Gradient-driven mass diffusion, or species separation, is a transport process which can occur in plasma shocks. Experimental observations of this phenomena are difficult to make, but are of interest to ongoing Inertial Confinement Fusion efforts. This body of work describes the results of two major experimental campaigns conducted at Virginia Tech's Experimental Plasma and Propulsion Laboratory to identify species separation in multi-component plasma shocks. A linear plasma-armature railgun forms and accelerates low temperature, high density, supersonic plasma jets, with the collision between two of these jets shown to induce a collisional plasma shock in the first campaign. The second campaign leverages this experimental setup while employing spatially resolved emission spectroscopy alongside collisional radiative modeling to identify species separation within multi-ion-species plasma shocks consisting of argon, aluminum, and nitrogen. These results are some of the first to be performed in a plasma shock with more than two ion species, and can be used for verification and validation of physics models of fusion plasmas.

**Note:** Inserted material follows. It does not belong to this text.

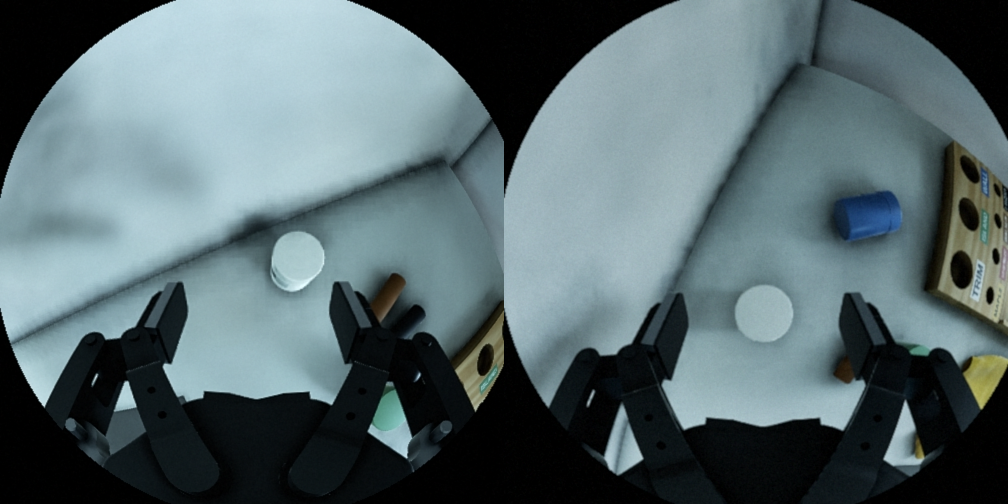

This body of work was supported by the National Science Foundation under Grant No.
PHY-1903442. / Doctor of Philosophy / Plasmas represent the fourth state of matter, where enough energy has been imparted onto a gas for ionization to occur, resulting in a quasi-neutral collection of charged and neutral particles that are subject to both hydrodynamic and electrodynamic effects. Shocks can occur in plasmas, which presents as a transition layer where plasma parameters drastically change over a small region of space. Plasmas hold the key to nuclear fusion, with the topic of gradient-driven mass diffusion, or species separation, in plasma shocks being of great interest to large-scale fusion experiments. This body of work performs experimental measurements using a railgun-based plasma source to create plasma shocks with multiple ion species in the laboratory, and ultimately observe this effect of species separation through the use of spatially resolved spectroscopy. To the author's best knowledge, these measurements represent some of the first to be done in a plasma shock with more than two ion species, and can be used to benchmark physics models of plasmas in fusion experiments.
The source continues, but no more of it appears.